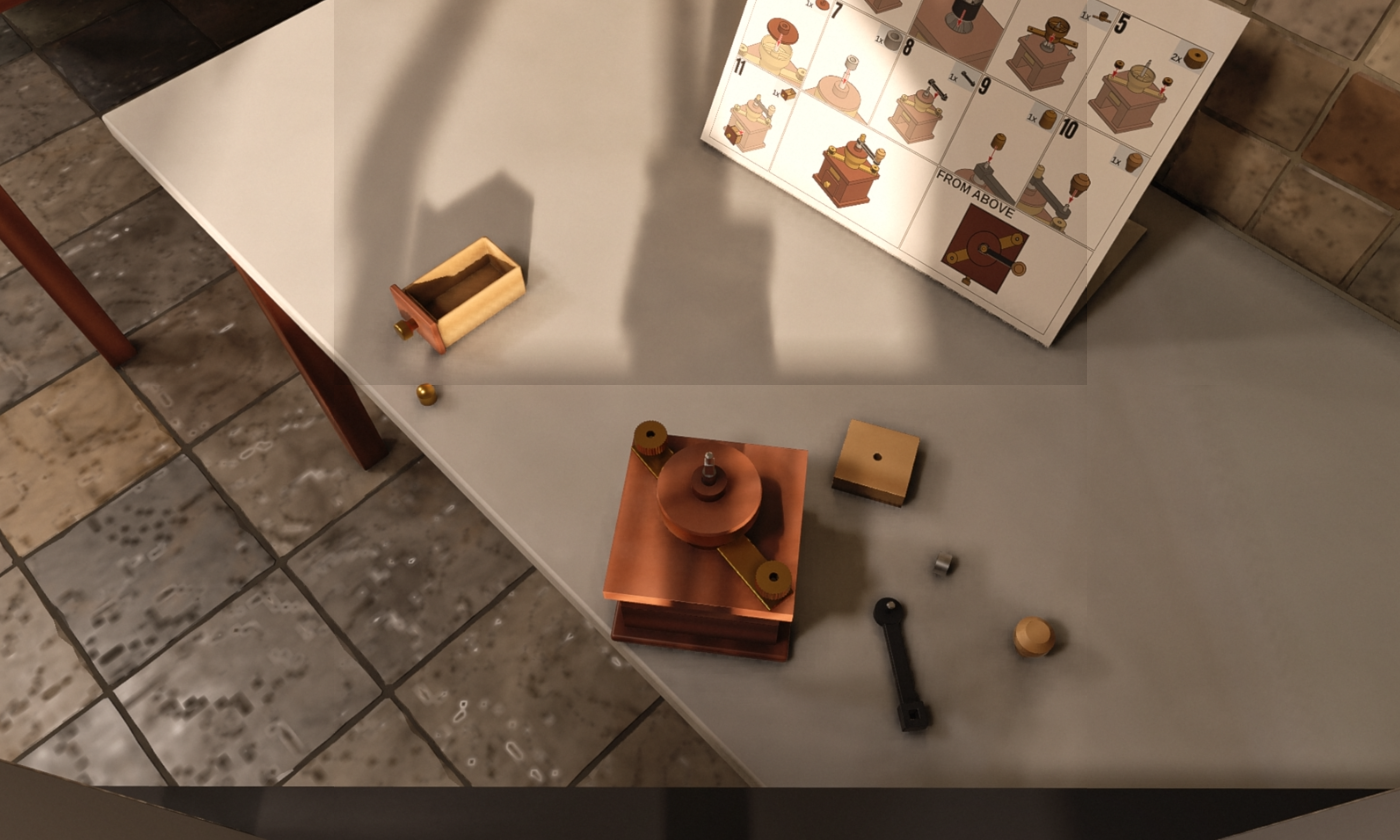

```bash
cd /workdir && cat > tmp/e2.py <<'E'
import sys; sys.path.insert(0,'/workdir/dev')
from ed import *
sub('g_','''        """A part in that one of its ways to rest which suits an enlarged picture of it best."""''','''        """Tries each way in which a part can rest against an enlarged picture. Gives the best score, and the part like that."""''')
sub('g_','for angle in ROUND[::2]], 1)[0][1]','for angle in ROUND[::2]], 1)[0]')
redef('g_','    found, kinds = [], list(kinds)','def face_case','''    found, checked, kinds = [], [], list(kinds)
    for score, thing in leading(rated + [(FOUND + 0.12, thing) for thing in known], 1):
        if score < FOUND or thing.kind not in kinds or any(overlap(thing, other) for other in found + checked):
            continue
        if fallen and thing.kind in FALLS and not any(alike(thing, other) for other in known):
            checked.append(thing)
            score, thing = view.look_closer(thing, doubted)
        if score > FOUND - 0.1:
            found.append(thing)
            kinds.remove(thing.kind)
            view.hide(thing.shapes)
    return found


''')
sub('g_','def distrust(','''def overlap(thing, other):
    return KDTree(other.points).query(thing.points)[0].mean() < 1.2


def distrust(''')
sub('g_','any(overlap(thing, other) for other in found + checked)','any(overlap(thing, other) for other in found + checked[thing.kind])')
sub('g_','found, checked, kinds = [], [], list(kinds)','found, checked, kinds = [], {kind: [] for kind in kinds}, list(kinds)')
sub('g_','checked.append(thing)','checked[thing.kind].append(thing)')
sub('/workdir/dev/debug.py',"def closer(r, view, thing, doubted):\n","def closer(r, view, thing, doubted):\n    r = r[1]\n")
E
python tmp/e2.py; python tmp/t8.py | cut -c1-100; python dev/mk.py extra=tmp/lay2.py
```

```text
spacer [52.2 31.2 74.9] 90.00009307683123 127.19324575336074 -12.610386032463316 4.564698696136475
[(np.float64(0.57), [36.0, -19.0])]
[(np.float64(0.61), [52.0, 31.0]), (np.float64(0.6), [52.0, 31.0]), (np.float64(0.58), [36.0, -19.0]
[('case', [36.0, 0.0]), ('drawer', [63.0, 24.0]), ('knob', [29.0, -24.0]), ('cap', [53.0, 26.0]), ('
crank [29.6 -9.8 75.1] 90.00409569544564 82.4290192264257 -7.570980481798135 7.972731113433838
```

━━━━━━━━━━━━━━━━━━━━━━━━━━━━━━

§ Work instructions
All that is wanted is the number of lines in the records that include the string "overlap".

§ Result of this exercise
3